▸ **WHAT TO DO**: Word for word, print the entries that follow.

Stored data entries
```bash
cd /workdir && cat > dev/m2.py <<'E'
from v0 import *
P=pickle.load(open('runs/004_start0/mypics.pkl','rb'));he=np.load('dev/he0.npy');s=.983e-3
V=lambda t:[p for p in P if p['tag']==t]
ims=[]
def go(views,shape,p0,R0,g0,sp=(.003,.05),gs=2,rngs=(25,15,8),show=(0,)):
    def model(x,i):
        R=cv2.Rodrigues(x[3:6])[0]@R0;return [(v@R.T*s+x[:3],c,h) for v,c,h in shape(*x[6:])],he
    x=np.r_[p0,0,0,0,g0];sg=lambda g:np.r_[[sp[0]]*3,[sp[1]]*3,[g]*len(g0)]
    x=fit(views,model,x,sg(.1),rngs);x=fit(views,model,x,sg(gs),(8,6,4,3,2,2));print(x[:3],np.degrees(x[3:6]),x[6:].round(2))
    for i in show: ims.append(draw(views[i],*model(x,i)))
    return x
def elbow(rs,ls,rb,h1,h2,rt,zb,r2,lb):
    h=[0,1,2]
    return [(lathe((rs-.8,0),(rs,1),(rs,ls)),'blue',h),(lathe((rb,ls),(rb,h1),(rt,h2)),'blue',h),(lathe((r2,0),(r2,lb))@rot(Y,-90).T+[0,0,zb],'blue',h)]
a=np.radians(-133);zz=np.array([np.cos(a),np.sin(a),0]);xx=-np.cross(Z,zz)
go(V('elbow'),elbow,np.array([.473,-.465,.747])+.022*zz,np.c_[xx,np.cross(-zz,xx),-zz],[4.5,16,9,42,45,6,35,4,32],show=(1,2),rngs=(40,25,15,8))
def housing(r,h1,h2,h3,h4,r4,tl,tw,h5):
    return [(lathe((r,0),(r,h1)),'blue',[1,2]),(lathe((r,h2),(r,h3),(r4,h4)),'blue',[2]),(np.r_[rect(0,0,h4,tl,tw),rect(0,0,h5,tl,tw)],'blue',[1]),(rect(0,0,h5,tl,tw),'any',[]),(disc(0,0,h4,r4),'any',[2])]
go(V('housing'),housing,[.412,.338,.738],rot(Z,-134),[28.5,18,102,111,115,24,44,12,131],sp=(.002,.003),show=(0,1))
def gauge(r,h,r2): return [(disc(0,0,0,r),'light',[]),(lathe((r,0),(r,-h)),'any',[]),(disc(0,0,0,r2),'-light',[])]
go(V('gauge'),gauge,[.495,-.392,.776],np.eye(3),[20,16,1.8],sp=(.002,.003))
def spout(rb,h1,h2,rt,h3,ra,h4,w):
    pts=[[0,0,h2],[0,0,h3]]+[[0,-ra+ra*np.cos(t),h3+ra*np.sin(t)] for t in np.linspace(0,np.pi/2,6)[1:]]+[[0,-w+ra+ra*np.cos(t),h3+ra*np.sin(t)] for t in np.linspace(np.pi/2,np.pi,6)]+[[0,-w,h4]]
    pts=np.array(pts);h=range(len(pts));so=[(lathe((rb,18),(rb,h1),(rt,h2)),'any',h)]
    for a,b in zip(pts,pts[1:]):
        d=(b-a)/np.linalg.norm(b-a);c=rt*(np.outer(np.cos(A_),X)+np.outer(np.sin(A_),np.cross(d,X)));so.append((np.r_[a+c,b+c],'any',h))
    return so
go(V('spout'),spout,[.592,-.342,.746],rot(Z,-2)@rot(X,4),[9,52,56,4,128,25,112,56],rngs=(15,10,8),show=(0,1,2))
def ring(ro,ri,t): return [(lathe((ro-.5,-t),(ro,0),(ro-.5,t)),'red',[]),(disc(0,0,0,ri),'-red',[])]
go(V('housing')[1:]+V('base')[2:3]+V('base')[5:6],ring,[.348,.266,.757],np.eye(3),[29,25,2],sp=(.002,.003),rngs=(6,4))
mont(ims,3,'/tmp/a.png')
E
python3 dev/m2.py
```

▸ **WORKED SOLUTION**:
```bash
cd /workdir && cat > dev/m2.py <<'E'
from v0 import *
P=pickle.load(open('runs/004_start0/mypics.pkl','rb'));he=np.load('dev/he0.npy');s=.983e-3
V=lambda t:[p for p in P if p['tag']==t]
ims=[]
def go(views,shape,p0,R0,g0,sp=(.003,.05),gs=2,rngs=(25,15,8),show=(0,)):
    def model(x,i):
        R=cv2.Rodrigues(x[3:6])[0]@R0;return [(v@R.T*s+x[:3],c,h) for v,c,h in shape(*x[6:])],he
    x=np.r_[p0,0,0,0,g0];sg=lambda g:np.r_[[sp[0]]*3,[sp[1]]*3,[g]*len(g0)]
    x=fit(views,model,x,sg(.1),rngs);x=fit(views,model,x,sg(gs),(8,6,4,3,2,2));print(x[:3],np.degrees(x[3:6]),x[6:].round(2))
    for i in show: ims.append(draw(views[i],*model(x,i)))
    return x
def elbow(rs,ls,rb,h1,h2,rt,zb,r2,lb):
    h=[0,1,2]
    return [(lathe((rs-.8,0),(rs,1),(rs,ls)),'blue',h),(lathe((rb,ls),(rb,h1),(rt,h2)),'blue',h),(lathe((r2,0),(r2,lb))@rot(Y,-90).T+[0,0,zb],'blue',h)]
a=np.radians(-133);zz=np.array([np.cos(a),np.sin(a),0]);xx=-np.cross(Z,zz)
go(V('elbow'),elbow,np.array([.473,-.465,.747])+.022*zz,np.c_[xx,np.cross(-zz,xx),-zz],[4.5,16,9,42,45,6,35,4,32],show=(1,2),rngs=(40,25,15,8))
def housing(r,h1,h2,h3,h4,r4,tl,tw,h5):
    return [(lathe((r,0),(r,h1)),'blue',[1,2]),(lathe((r,h2),(r,h3),(r4,h4)),'blue',[2]),(np.r_[rect(0,0,h4,tl,tw),rect(0,0,h5,tl,tw)],'blue',[1]),(rect(0,0,h5,tl,tw),'any',[]),(disc(0,0,h4,r4),'any',[2])]
go(V('housing'),housing,[.412,.338,.738],rot(Z,-134),[28.5,18,102,111,115,24,44,12,131],sp=(.002,.003),show=(0,1))
def gauge(r,h,r2): return [(disc(0,0,0,r),'light',[]),(lathe((r,0),(r,-h)),'any',[]),(disc(0,0,0,r2),'-light',[])]
go(V('gauge'),gauge,[.495,-.392,.776],np.eye(3),[20,16,1.8],sp=(.002,.003))
def spout(rb,h1,h2,rt,h3,ra,h4,w):
    pts=[[0,0,h2],[0,0,h3]]+[[0,-ra+ra*np.cos(t),h3+ra*np.sin(t)] for t in np.linspace(0,np.pi/2,6)[1:]]+[[0,-w+ra+ra*np.cos(t),h3+ra*np.sin(t)] for t in np.linspace(np.pi/2,np.pi,6)]+[[0,-w,h4]]
    pts=np.array(pts);h=range(len(pts));so=[(lathe((rb,18),(rb,h1),(rt,h2)),'any',h)]
    for a,b in zip(pts,pts[1:]):
        d=(b-a)/np.linalg.norm(b-a);c=rt*(np.outer(np.cos(A_),X)+np.outer(np.sin(A_),np.cross(d,X)));so.append((np.r_[a+c,b+c],'any',h))
    return so
go(V('spout'),spout,[.592,-.342,.746],rot(Z,-2)@rot(X,4),[9,52,56,4,128,25,112,56],rngs=(15,10,8),show=(0,1,2))
def ring(ro,ri,t): return [(lathe((ro-.5,-t),(ro,0),(ro-.5,t)),'red',[]),(disc(0,0,0,ri),'-red',[])]
go(V('housing')[1:]+V('base')[2:3]+V('base')[5:6],ring,[.348,.266,.757],np.eye(3),[29,25,2],sp=(.002,.003),rngs=(6,4))
mont(ims,3,'/tmp/a.png')
E
python3 dev/m2.py
```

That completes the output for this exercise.